Ингвид благодарно кивнул. Он не отличался красноречием и по природе был человек прямой: ему лучше удавалось идти непосредственно к цели, чем кружить и отводить глаза.
– Я приехал к тебе, зная, что ты женщина твердая духом, гордая и отважная, – начал он.
Далла вздернула нос, подтверждая, что все так и есть. Гельд подумал, что эту часть беседы Ингвид подготовил заранее. Ну, что ж, ему не откажешь в уме: он знает, как разговаривать с его родственницей Даллой, если нужно чего-то от нее добиться. Гельду оставалось лишь надеяться, что их с Ингвидом дорожки не пересекаются.
– Я понял, что на тебя можно положиться, еще когда ты уехала с Острого мыса, не желая там остаться среди предателей, – продолжал Ингвид, касаясь тех прошлых событий, которыми Далла особенно гордилась. – Тогда, ты знаешь, твой брат Гримкель был провозглашен конунгом Квиттингского Юга и Запада и принес Торбранду конунгу мирные обеты. Он обещал платить фьяллям дань, и они два года подряд не забывали исправно за ней приезжать…
Дальше Ингвид немногословно и толково пересказал все, что следовало знать о походе Асвальда Сутулого в Медный Лес, о попытке Гримкеля истребить фьяллей на обратном пути и о том, как фьялли чуть не истребили самого Гримкеля. Барландцев он не упоминал и ни разу не взглянул на Гельда, так что тот совсем успокоился насчет себя.
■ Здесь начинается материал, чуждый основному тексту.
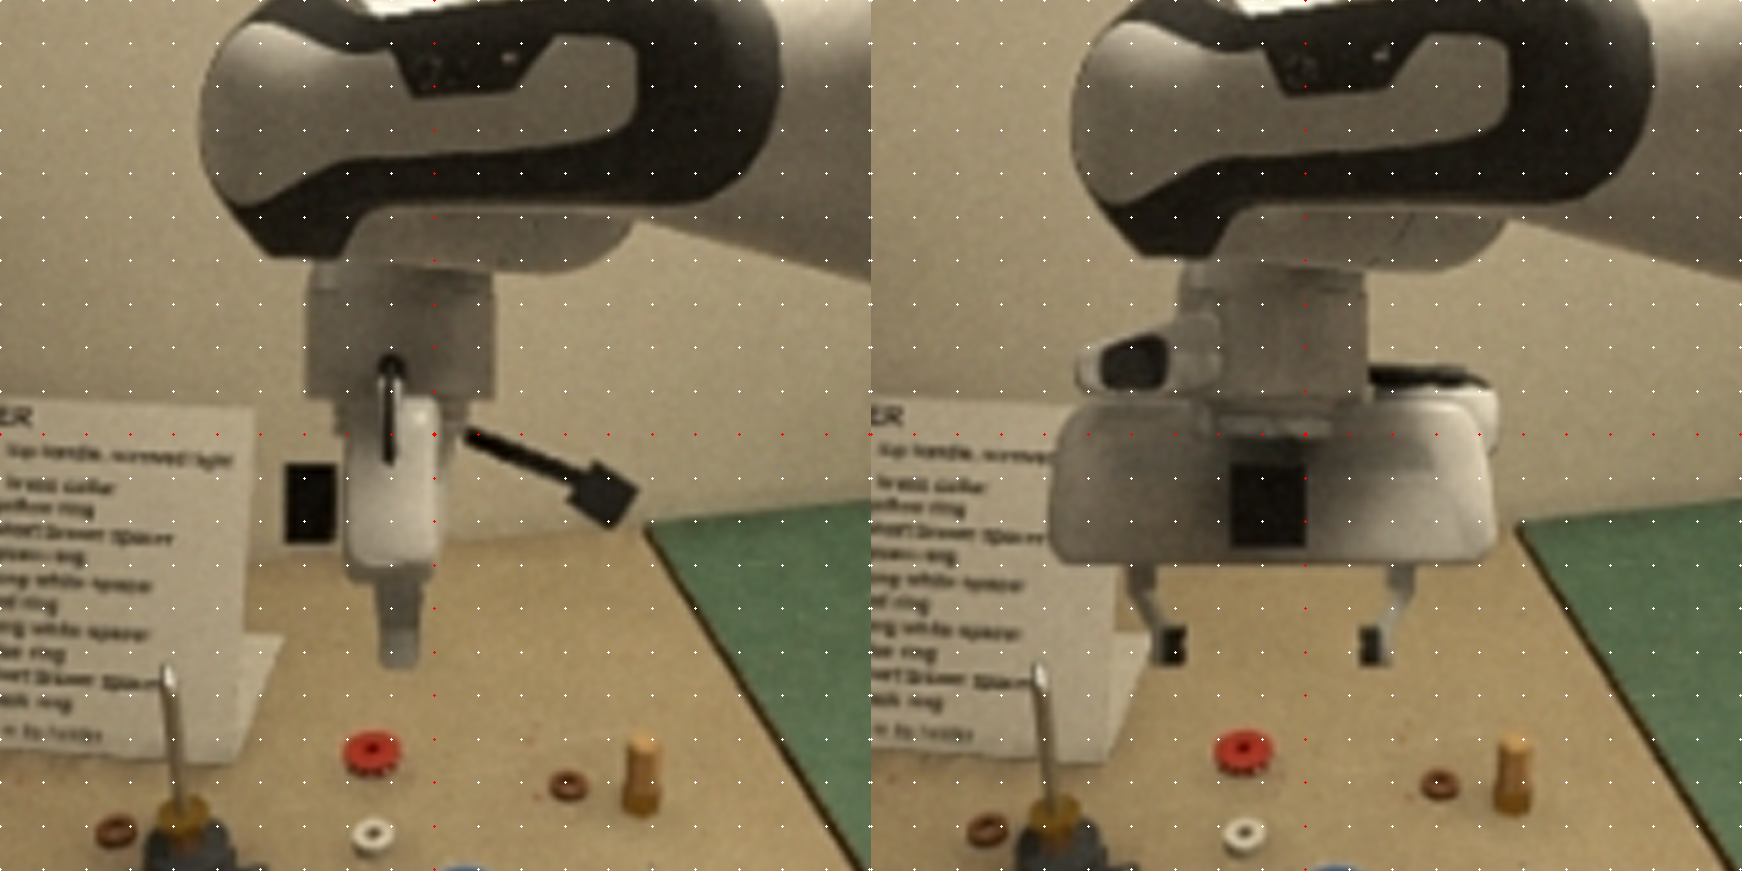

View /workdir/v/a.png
– А потом, понимаешь ли, твой родич Гримкель предложил фьяллям пойти в Медный Лес всем вместе, – закончил Ингвид. – Фьялли согласились. Мы полагаем, что весной их следует ждать на Остром мысу с войском, а оттуда они двинутся в Медный Лес. Могут и до тебя добраться, родственница. Конечно, если они пойдут с юга, то тут неблизко – я сам дней десять ехал, хотя и не от самого Острого мыса. Но десять дней – не вечность, а защитить твою усадьбу некому, там по пути жилья мало.
– Я благодарна тебе, родич, что ты предупреждаешь меня об опасности, – надменно поблагодарила Далла, не показывая, как взволновала ее эта весть. – Но все же Медный Лес велик. Сколько бы людей ни привел Торбранд Тролль, их не хватит на все эти пространства. Может быть, они изберут другой путь. Я слышала, что их больше привлекает усадьба Кремнистый Склон, та, что рядом с Турсдаленом. Они знают, что великан Свальнир скопил большие сокровища.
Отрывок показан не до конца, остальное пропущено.